Cecilia4059 gave me this one.


Prompt #51: Showtime

If my endless years of existence taught me one thing, it was the art of patience.

You see, once one transitions from human into vampire, for all intents and purposes, the world ceases to turn. Yeah, sure, the seasons come and go and the pink, delicious-smelling faces around you appear and disappear, but really? It's all the same.

We – as in vampires – are like stone. We never fade, age, or really even change hairstyle.

Thus, the concept of urgency – a human notion driven by their limited life spans – isn't really a thing for us. In fact, as a species, we're rarely in a hurry at all. There's just no need, because we have all the time in the world.

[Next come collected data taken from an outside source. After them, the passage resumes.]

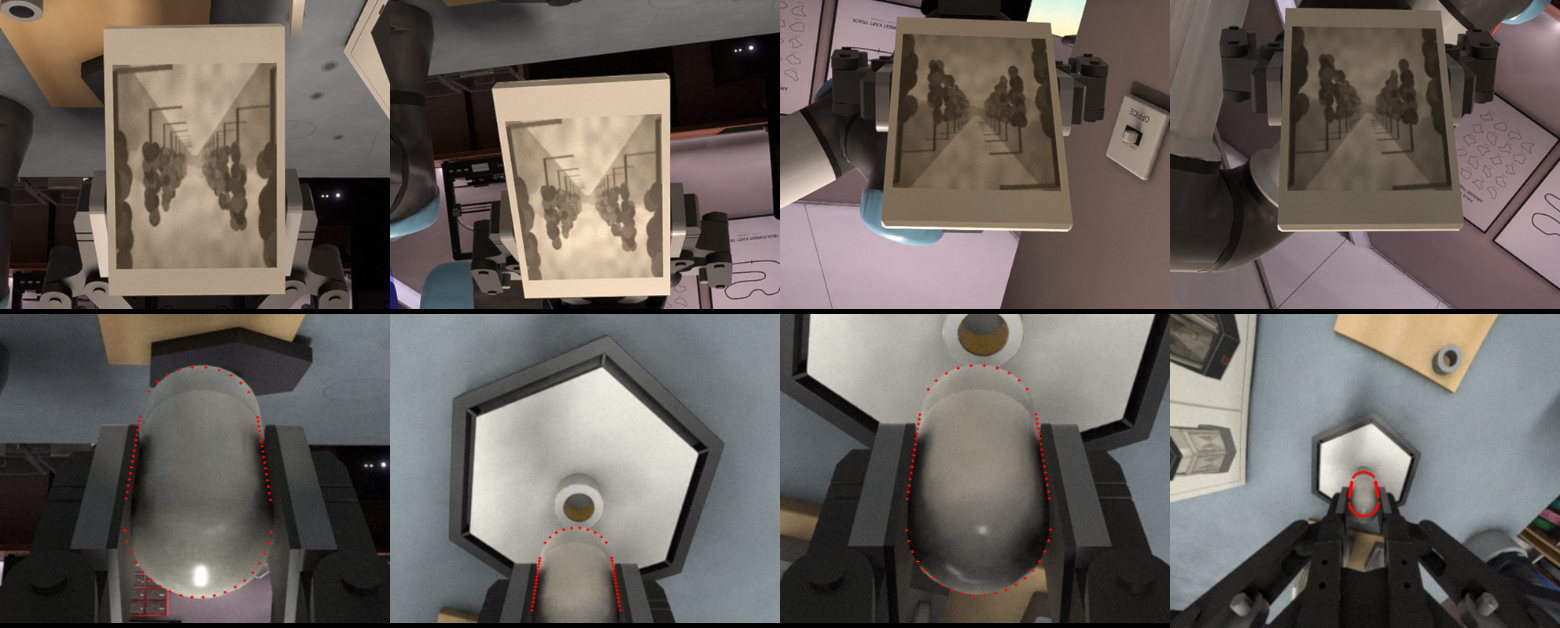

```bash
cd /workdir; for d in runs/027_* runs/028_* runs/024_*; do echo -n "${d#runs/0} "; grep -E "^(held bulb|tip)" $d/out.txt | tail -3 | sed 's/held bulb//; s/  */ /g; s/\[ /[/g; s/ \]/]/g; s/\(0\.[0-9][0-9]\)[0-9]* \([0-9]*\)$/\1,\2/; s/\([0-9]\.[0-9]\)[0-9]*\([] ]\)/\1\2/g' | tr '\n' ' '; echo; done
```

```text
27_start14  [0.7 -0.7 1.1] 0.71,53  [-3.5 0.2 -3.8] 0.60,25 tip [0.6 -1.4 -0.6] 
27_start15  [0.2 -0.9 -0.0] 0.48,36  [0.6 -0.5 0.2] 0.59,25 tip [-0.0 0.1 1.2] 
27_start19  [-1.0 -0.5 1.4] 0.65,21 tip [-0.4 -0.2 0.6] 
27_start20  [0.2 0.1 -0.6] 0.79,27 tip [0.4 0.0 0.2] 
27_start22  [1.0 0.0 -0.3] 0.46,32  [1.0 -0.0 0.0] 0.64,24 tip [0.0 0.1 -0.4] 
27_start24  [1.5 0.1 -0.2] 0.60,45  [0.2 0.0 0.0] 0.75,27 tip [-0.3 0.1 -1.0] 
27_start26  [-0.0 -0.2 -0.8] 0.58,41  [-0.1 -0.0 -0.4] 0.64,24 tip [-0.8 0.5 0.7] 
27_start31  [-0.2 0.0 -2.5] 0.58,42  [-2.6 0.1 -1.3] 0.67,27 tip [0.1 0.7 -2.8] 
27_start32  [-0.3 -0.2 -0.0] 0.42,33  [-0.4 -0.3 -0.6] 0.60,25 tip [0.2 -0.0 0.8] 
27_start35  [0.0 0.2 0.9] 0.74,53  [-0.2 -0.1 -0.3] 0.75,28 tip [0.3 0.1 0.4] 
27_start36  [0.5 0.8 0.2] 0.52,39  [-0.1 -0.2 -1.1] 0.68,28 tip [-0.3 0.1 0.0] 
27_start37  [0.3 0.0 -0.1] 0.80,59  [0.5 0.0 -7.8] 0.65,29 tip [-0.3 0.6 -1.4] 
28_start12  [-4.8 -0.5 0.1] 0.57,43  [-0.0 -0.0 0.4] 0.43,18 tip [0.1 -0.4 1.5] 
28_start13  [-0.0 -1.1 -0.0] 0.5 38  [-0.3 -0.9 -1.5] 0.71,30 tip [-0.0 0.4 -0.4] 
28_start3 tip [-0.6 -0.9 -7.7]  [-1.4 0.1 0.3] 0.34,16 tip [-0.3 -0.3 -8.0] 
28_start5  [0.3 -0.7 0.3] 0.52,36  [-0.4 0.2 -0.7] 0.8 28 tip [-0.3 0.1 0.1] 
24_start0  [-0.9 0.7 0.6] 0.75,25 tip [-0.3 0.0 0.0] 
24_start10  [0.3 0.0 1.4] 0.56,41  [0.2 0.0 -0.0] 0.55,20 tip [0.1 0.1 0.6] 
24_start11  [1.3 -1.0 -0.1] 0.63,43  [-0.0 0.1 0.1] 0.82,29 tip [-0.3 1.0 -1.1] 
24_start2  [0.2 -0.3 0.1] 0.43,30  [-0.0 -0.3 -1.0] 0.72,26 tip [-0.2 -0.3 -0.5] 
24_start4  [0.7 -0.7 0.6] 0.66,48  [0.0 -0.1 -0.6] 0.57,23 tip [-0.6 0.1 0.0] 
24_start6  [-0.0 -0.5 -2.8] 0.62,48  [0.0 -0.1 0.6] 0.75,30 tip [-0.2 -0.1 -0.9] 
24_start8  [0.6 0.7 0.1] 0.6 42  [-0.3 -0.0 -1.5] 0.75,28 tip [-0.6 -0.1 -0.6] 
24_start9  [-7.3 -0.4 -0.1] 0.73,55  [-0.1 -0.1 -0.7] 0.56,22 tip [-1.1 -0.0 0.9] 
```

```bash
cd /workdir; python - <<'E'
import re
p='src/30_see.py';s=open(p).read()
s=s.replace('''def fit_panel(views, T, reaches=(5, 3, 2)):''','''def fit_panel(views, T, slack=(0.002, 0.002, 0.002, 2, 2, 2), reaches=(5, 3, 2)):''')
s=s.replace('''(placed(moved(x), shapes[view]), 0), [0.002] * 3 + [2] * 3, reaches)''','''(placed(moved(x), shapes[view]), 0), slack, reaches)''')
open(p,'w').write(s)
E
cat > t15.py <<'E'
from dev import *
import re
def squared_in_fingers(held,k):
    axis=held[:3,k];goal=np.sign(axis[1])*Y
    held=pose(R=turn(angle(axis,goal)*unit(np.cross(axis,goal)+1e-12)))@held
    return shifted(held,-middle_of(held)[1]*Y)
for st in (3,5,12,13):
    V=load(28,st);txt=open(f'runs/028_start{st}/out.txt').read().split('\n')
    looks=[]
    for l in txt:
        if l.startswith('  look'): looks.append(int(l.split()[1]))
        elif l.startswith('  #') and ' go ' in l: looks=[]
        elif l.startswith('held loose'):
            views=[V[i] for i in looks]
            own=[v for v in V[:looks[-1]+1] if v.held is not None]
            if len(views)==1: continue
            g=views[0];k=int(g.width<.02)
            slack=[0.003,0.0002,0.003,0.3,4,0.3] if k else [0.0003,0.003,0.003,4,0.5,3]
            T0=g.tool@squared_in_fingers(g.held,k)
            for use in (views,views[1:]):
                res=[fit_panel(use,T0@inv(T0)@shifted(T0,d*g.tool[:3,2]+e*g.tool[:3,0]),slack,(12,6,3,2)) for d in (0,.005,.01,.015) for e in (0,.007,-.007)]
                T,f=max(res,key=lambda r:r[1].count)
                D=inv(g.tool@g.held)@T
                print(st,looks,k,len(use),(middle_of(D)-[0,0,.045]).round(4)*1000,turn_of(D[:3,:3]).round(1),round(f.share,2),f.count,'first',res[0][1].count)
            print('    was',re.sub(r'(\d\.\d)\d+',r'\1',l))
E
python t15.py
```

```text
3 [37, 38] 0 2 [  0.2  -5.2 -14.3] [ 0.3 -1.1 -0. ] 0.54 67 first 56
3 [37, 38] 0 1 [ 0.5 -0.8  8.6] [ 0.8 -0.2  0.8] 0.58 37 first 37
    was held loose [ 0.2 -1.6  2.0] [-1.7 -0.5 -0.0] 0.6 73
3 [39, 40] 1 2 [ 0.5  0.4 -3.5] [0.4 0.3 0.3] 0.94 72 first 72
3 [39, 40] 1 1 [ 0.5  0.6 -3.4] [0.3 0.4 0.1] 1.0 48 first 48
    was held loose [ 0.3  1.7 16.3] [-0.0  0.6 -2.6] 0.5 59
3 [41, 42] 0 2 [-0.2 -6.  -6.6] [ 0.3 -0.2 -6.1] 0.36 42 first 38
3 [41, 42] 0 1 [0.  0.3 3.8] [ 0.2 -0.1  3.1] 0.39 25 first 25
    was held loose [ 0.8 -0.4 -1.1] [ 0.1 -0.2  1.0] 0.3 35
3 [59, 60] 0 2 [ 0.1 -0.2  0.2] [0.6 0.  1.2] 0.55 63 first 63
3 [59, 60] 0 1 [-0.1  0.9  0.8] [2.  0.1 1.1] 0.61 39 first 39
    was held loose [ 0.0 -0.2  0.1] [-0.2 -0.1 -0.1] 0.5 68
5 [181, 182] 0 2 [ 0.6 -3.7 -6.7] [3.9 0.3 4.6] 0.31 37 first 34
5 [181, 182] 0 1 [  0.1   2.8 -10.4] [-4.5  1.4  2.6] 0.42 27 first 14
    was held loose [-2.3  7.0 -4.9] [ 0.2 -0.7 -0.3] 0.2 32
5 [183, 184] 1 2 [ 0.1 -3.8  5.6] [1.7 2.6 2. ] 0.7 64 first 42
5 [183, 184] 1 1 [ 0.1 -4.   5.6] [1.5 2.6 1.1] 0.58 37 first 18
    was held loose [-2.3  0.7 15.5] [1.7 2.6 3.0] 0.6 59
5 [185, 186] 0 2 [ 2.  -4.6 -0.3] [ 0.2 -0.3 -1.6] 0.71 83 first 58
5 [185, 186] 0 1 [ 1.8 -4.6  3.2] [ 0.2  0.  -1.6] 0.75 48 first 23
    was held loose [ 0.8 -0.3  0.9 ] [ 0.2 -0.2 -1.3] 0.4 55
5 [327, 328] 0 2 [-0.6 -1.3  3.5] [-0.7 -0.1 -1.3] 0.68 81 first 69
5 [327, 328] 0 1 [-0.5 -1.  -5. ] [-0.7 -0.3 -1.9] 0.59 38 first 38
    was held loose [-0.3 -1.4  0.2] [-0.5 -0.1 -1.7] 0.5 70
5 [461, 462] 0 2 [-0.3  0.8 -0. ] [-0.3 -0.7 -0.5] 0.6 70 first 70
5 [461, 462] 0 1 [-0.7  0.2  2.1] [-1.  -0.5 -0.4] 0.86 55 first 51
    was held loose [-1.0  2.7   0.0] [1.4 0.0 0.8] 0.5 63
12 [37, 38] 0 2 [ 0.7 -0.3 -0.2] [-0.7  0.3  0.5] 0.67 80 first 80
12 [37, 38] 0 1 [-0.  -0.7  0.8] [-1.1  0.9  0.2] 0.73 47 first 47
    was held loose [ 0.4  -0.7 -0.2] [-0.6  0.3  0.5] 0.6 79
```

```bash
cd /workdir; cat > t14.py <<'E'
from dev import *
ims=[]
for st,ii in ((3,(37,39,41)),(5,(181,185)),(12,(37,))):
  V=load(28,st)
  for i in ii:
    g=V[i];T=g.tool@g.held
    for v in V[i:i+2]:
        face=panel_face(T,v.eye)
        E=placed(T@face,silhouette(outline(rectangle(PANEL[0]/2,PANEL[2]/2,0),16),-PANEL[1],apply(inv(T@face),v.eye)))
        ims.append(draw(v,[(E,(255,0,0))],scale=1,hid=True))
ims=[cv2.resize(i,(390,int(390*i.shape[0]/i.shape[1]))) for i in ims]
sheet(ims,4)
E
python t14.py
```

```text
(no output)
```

That being said, as I stood there in the meadow/battlefield of our choosing, surrounded by my family, my Bella, and the most godawful smelling dogs ever to walk the earth, waiting for the horde of bloodthirsty, stark-raving mad newborns to descend, I discovered that I wasn't patient at all.

In fact, I was very impatient.

And irritated.

And angry.

And furious.

And maybe a little terrified.

Okay, mostly terrified, but I'm sure you can understand.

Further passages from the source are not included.